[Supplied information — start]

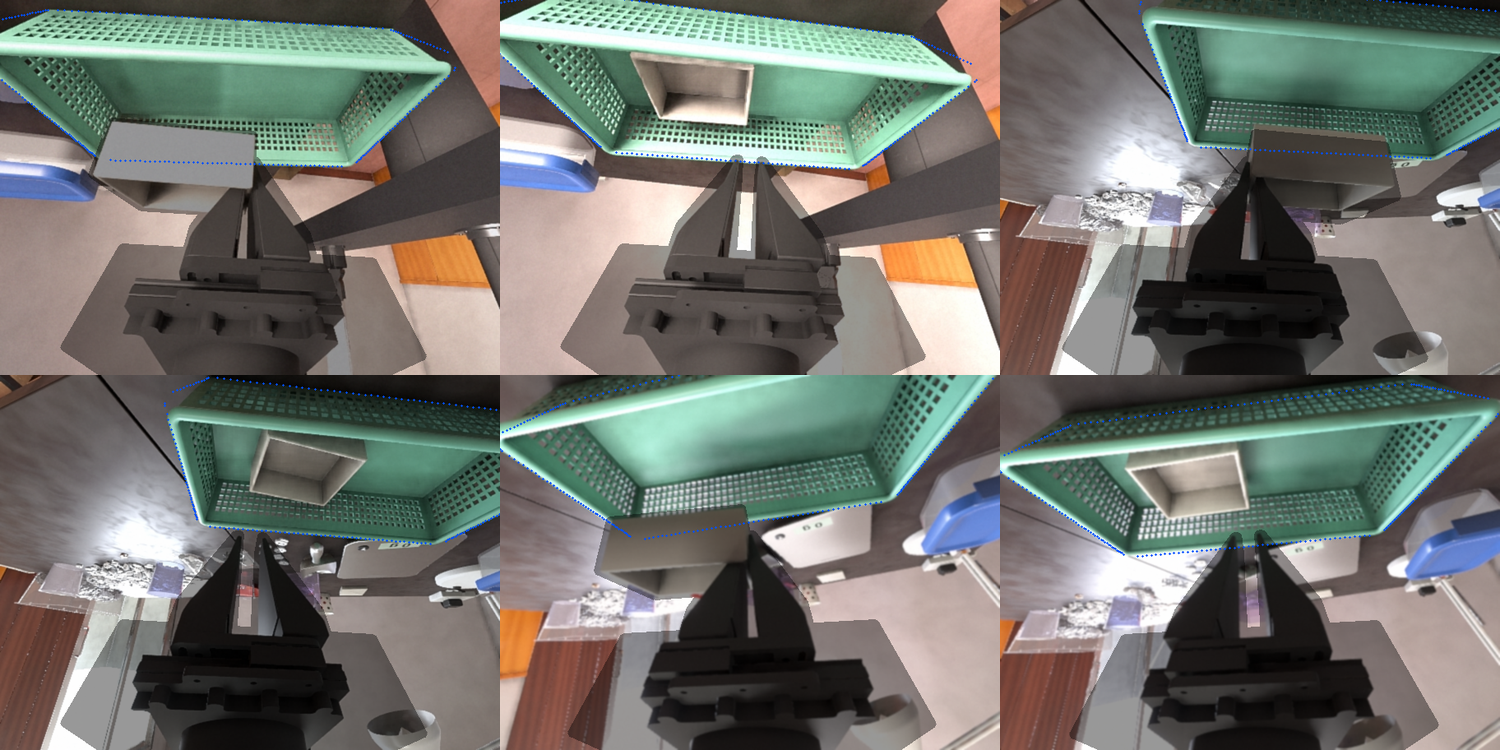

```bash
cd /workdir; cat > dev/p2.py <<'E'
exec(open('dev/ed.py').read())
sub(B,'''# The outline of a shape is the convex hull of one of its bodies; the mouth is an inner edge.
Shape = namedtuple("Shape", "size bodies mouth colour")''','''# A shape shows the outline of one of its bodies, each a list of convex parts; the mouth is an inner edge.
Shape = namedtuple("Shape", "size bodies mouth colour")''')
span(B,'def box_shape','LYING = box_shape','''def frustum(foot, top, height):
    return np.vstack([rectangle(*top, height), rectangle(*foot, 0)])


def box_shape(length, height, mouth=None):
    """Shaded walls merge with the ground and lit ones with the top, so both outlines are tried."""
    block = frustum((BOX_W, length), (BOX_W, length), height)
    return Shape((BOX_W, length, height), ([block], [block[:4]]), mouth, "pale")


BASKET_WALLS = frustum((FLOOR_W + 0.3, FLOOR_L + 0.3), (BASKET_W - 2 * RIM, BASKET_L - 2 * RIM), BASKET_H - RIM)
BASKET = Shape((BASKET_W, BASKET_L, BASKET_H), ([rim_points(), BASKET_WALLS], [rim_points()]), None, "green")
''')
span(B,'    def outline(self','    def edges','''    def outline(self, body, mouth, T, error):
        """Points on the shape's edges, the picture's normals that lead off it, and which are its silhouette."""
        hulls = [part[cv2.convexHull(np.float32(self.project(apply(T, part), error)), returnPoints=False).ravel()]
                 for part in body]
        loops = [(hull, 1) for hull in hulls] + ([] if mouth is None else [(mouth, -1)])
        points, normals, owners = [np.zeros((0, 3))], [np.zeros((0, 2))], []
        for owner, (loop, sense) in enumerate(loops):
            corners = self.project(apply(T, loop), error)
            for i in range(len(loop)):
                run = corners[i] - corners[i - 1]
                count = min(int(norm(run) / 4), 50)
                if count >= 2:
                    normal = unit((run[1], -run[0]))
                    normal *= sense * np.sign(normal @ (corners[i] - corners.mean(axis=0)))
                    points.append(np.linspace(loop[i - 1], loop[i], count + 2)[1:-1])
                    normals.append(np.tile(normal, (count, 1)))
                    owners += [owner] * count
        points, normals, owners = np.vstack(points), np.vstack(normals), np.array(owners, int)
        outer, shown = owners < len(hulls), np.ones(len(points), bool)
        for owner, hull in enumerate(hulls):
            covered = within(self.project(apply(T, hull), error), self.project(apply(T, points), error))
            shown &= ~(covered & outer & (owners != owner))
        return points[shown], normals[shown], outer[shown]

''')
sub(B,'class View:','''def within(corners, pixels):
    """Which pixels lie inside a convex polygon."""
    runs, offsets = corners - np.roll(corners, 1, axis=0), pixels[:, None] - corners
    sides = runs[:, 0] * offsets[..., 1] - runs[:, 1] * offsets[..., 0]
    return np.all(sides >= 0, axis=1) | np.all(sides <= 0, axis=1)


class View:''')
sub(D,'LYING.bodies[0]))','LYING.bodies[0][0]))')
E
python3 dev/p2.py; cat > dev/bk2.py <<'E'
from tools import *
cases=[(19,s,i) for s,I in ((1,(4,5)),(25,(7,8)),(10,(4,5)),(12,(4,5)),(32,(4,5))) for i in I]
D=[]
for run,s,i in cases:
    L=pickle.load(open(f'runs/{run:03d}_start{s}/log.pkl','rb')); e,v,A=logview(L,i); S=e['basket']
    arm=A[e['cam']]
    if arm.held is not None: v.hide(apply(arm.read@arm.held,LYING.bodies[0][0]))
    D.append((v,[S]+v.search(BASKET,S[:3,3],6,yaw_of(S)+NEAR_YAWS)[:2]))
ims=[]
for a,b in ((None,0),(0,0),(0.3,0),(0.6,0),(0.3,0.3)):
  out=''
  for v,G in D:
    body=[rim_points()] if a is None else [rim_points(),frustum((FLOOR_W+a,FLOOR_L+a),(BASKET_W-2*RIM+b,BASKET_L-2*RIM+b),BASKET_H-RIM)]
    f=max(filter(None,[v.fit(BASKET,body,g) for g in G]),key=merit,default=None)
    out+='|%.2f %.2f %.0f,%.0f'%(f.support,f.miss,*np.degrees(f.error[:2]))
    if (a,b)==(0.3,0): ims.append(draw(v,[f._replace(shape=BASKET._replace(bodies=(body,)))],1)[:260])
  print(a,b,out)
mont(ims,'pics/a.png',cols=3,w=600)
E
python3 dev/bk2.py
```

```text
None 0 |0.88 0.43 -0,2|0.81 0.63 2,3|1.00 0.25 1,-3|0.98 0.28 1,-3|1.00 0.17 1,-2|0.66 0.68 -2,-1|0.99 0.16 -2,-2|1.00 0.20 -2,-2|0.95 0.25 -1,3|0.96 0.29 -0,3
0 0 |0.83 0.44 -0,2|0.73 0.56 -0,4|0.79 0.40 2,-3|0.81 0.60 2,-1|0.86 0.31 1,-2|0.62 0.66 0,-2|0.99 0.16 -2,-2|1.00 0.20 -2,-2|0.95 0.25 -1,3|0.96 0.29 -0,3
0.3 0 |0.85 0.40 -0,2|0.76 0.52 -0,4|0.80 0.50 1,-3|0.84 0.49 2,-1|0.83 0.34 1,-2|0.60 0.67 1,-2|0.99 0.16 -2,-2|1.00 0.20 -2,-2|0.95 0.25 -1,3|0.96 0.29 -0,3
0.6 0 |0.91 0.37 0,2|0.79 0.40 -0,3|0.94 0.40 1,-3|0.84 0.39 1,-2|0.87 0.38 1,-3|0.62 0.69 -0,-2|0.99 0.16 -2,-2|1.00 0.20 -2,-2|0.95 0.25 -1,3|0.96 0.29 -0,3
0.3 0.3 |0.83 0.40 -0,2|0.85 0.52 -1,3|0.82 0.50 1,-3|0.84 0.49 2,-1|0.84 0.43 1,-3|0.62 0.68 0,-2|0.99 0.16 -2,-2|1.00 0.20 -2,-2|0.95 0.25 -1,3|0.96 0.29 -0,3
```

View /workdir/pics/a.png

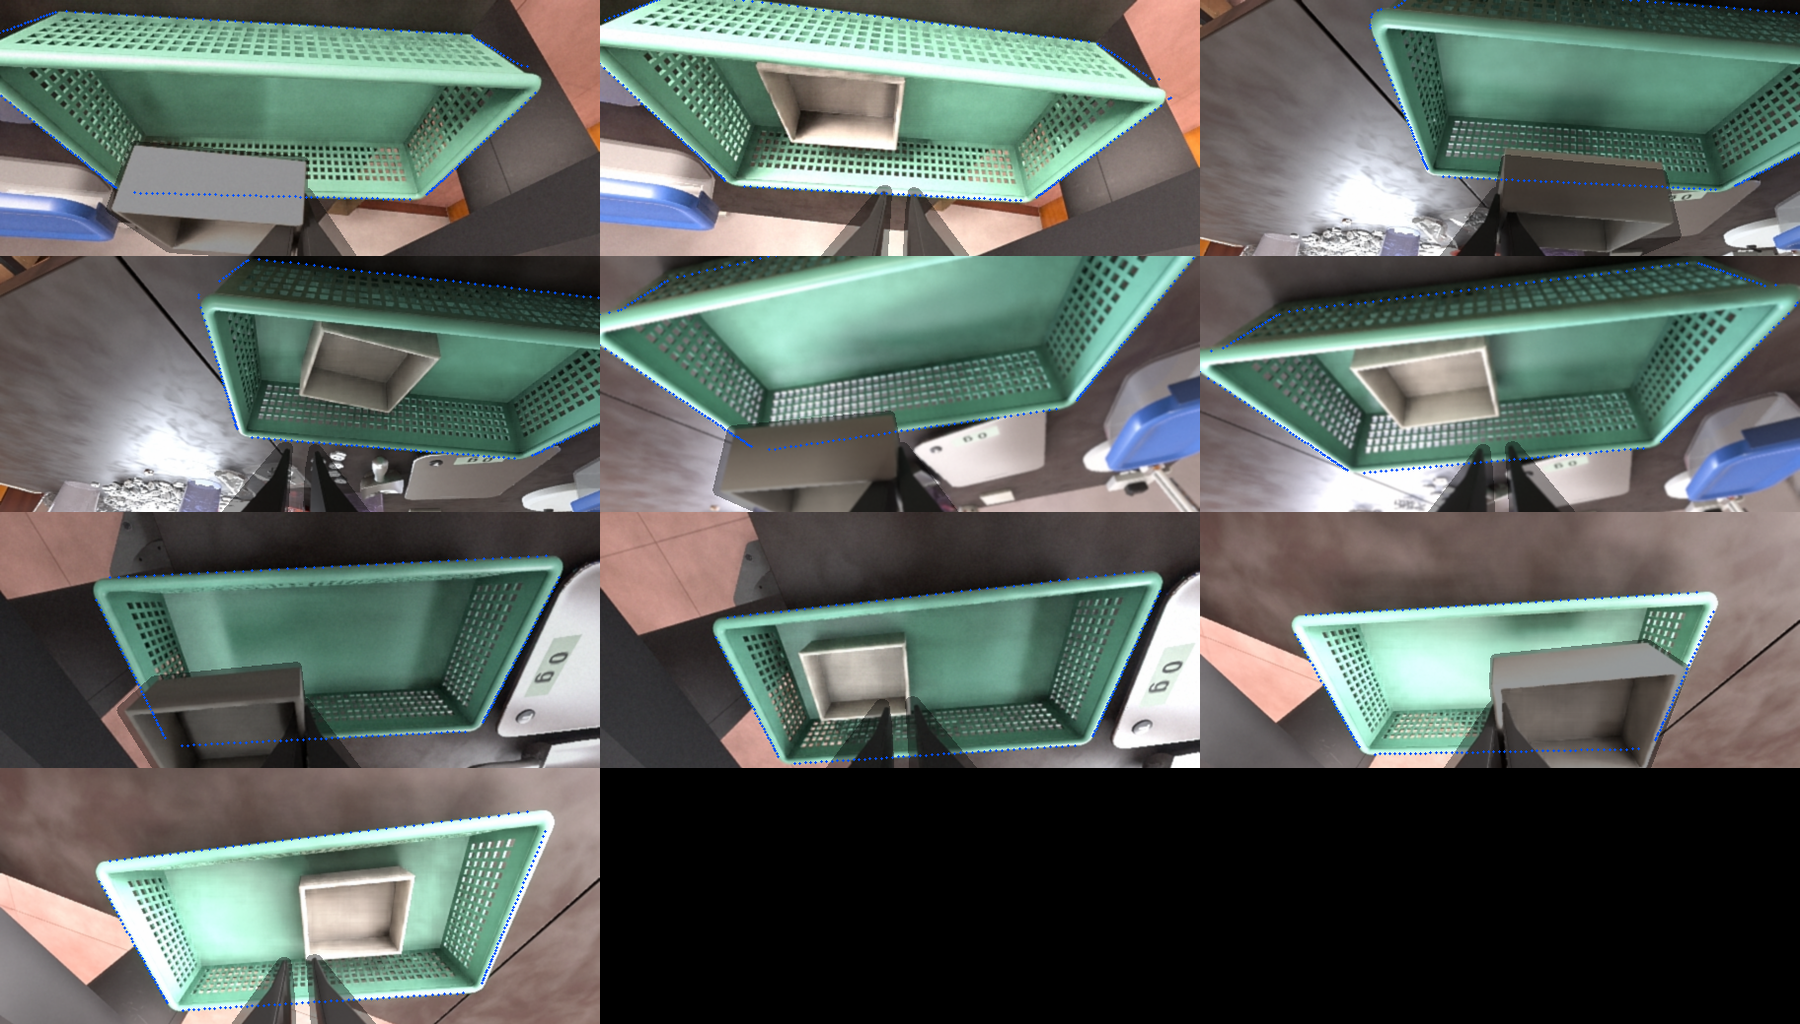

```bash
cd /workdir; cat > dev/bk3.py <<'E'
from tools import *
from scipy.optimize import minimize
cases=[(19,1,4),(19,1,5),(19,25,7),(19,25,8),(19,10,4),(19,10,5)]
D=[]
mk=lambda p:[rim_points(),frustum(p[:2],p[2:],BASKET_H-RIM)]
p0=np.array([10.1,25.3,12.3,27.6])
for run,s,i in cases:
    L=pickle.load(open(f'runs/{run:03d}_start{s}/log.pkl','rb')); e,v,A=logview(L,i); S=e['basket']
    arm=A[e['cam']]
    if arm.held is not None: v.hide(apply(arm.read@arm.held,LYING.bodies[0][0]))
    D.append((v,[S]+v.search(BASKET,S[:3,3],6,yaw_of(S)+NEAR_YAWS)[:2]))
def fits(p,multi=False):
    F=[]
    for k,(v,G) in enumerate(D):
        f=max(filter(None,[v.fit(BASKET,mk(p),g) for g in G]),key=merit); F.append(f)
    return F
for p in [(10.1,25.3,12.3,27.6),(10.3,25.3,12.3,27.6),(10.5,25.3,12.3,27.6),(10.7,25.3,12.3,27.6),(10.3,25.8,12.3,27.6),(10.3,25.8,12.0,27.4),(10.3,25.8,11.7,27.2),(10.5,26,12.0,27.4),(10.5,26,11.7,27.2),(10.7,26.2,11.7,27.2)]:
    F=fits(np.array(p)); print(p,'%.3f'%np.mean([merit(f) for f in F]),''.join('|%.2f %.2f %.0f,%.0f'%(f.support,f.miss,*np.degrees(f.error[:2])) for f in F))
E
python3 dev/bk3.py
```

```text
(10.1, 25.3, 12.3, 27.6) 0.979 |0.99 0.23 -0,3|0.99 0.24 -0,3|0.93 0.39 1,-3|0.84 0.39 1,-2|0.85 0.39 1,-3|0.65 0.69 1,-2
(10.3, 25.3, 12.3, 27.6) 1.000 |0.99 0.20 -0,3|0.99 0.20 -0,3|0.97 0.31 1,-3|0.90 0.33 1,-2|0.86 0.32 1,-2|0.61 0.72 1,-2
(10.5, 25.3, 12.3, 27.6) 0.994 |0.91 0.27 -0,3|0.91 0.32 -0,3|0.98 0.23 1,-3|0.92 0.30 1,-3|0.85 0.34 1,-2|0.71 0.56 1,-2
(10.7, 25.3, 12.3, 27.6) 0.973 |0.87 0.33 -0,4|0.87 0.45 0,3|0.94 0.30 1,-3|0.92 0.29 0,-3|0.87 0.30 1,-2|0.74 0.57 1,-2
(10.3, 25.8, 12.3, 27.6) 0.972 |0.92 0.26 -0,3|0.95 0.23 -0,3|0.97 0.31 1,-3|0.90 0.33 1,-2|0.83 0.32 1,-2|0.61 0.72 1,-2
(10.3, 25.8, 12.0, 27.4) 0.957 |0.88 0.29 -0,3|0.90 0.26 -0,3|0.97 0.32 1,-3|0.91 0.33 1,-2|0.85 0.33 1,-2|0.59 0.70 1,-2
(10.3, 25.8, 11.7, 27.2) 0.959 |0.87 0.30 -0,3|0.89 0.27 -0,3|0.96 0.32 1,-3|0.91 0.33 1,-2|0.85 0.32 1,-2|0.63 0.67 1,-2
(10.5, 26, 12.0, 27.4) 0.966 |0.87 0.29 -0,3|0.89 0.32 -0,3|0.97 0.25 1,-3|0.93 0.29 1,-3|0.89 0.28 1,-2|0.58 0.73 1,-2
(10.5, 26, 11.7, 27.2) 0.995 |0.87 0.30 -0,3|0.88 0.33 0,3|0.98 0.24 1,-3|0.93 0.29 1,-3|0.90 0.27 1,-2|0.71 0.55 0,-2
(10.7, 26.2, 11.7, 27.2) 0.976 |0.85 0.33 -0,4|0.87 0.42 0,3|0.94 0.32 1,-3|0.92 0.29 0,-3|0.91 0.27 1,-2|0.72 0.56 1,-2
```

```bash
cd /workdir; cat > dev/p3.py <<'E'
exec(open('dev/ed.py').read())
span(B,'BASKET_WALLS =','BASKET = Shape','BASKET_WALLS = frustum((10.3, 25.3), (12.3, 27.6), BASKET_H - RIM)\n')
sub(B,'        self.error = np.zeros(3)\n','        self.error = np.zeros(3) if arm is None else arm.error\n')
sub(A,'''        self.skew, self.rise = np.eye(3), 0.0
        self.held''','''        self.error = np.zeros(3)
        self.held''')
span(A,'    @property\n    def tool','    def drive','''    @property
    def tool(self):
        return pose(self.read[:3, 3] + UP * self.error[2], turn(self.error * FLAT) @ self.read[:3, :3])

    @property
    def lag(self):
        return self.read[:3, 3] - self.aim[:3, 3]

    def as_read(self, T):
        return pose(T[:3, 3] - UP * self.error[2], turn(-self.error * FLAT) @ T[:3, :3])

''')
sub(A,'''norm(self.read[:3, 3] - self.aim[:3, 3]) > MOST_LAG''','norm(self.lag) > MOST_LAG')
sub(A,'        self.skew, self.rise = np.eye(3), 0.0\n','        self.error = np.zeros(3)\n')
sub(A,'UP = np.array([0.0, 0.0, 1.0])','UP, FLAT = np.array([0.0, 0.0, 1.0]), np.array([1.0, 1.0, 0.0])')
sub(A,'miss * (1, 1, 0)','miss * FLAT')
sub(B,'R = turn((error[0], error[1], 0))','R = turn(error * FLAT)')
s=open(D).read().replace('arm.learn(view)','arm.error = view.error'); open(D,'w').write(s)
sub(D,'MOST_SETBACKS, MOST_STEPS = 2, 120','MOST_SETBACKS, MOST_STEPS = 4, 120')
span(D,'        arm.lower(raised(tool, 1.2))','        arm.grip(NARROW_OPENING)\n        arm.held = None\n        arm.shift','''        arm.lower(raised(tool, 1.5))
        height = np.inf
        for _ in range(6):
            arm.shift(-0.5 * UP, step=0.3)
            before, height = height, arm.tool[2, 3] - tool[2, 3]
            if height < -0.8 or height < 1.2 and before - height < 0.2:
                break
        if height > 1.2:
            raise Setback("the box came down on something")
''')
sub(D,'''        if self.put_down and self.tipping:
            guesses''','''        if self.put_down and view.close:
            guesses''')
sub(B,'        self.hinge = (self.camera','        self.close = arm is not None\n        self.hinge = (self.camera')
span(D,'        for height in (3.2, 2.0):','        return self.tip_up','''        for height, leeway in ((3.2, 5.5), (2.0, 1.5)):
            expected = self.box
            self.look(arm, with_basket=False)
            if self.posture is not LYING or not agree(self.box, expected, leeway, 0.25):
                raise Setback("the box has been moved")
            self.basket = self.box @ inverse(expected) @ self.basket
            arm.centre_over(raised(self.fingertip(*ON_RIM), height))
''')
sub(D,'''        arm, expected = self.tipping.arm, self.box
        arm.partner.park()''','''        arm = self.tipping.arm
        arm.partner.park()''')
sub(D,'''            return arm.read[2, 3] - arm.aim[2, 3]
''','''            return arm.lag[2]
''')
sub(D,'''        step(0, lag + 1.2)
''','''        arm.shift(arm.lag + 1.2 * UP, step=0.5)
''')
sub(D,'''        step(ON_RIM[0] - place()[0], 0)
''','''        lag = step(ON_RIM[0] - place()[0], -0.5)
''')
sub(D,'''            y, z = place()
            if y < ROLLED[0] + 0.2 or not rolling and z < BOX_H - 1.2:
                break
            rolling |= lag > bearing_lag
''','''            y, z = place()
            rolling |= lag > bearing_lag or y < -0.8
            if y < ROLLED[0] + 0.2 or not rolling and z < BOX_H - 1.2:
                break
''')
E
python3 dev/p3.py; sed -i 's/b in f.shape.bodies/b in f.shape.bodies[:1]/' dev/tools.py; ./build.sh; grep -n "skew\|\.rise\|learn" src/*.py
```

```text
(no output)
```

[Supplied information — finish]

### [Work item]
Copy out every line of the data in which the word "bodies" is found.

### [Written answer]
sub(B,'''# The outline of a shape is the convex hull of one of its bodies; the mouth is an inner edge.
Shape = namedtuple("Shape", "size bodies mouth colour")''','''# A shape shows the outline of one of its bodies, each a list of convex parts; the mouth is an inner edge.
Shape = namedtuple("Shape", "size bodies mouth colour")''')
sub(D,'LYING.bodies[0]))','LYING.bodies[0][0]))')
    if arm.held is not None: v.hide(apply(arm.read@arm.held,LYING.bodies[0][0]))
    if (a,b)==(0.3,0): ims.append(draw(v,[f._replace(shape=BASKET._replace(bodies=(body,)))],1)[:260])
    if arm.held is not None: v.hide(apply(arm.read@arm.held,LYING.bodies[0][0]))
python3 dev/p3.py; sed -i 's/b in f.shape.bodies/b in f.shape.bodies[:1]/' dev/tools.py; ./build.sh; grep -n "skew\|\.rise\|learn" src/*.py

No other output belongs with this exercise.